We filtered our selection of doctors to those residing in the state of New York, but the resulting locations aren't completely clear. Flushing is its own location despite residing in Queens, and the manhattan grouping (New York) includes some doctors in other New York City locations. We can see that Manhattan is the location with the largest amount of physicians in our dataset, which is perhaps a little surprising given the breakdown of population numbers in the boroughs. Overall, we would expect the highest number of reviews to be within NYC and that is reflected in the dataset.

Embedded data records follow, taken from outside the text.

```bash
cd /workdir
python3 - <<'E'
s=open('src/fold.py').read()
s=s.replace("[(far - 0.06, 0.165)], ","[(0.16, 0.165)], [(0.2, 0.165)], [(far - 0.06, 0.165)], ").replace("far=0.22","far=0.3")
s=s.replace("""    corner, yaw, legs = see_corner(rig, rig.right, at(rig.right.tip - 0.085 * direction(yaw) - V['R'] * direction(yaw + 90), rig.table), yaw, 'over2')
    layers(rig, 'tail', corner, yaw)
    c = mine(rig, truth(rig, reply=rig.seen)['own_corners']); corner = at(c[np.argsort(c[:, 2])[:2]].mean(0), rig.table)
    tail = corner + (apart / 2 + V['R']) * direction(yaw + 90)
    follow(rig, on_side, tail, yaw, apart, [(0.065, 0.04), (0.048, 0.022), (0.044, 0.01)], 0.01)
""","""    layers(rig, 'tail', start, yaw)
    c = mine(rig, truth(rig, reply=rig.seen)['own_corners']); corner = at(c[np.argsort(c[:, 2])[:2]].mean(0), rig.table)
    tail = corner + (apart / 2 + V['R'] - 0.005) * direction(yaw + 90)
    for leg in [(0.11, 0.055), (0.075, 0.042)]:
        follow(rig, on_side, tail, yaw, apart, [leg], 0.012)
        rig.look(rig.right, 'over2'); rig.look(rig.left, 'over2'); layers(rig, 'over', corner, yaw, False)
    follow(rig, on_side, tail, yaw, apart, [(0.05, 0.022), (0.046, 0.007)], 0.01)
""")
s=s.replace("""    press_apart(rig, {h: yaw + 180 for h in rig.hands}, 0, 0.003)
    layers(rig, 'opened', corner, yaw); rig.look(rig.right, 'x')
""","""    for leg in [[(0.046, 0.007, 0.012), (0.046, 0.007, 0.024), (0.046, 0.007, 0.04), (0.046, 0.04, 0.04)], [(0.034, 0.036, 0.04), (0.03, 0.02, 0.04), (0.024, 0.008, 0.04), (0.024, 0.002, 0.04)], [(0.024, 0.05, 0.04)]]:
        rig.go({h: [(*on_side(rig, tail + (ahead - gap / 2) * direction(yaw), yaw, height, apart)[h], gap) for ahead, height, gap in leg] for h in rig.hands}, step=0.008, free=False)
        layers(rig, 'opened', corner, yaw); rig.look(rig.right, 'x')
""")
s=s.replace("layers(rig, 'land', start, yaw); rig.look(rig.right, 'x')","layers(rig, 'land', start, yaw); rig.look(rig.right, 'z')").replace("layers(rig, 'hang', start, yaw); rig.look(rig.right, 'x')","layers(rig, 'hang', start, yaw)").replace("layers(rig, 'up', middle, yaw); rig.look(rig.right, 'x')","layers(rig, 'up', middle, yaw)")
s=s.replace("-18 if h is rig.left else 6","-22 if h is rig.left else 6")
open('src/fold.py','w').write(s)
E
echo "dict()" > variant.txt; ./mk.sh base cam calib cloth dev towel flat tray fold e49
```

Examing the most common specialties to receive reviews

In [12]:
# Bar graphing count of physicians for each specialty
healthReview.groupby('Specialty')['Reviews'].count().sort_values(ascending=False).head(10).plot(kind = 'bar')
Out[12]:
<matplotlib.axes._subplots.AxesSubplot at 0x15f7ef27240>

Internal medicine, pediatrics, and family medicine have the largest number of physicians. This seems consistent with what we would expect, as these specialties are among the most commonly chosen among rising medical students. The one outlier seems to be surgery, which is another often chosen specialty.

Conclusion

Unfortunately, the Vitals website does not seem to be an effective resource when attempting to make an informed choice of physician. Only two reviews out of 958 deviated from a perfect 5 star rating. The proportion of physicians in each location and specialty at least makes some sense, which lends a little credibility to physician participation in the website. The sheer number of 5-star reviews might suggest some manipulation of the ratings system by the physicians themselves. While typically many rating systems such as Uber, Airbnb, and Amazon trend towards the upper end, they generally have some variation. Vitals has essentially all perfect scores, and doesn't really have variation. This makes it inneffective as an analysis tool. It might be a question of website maturity or public awareness, but it seems that they need to develop more of a presence to compete with healthgrades and ZocDoc.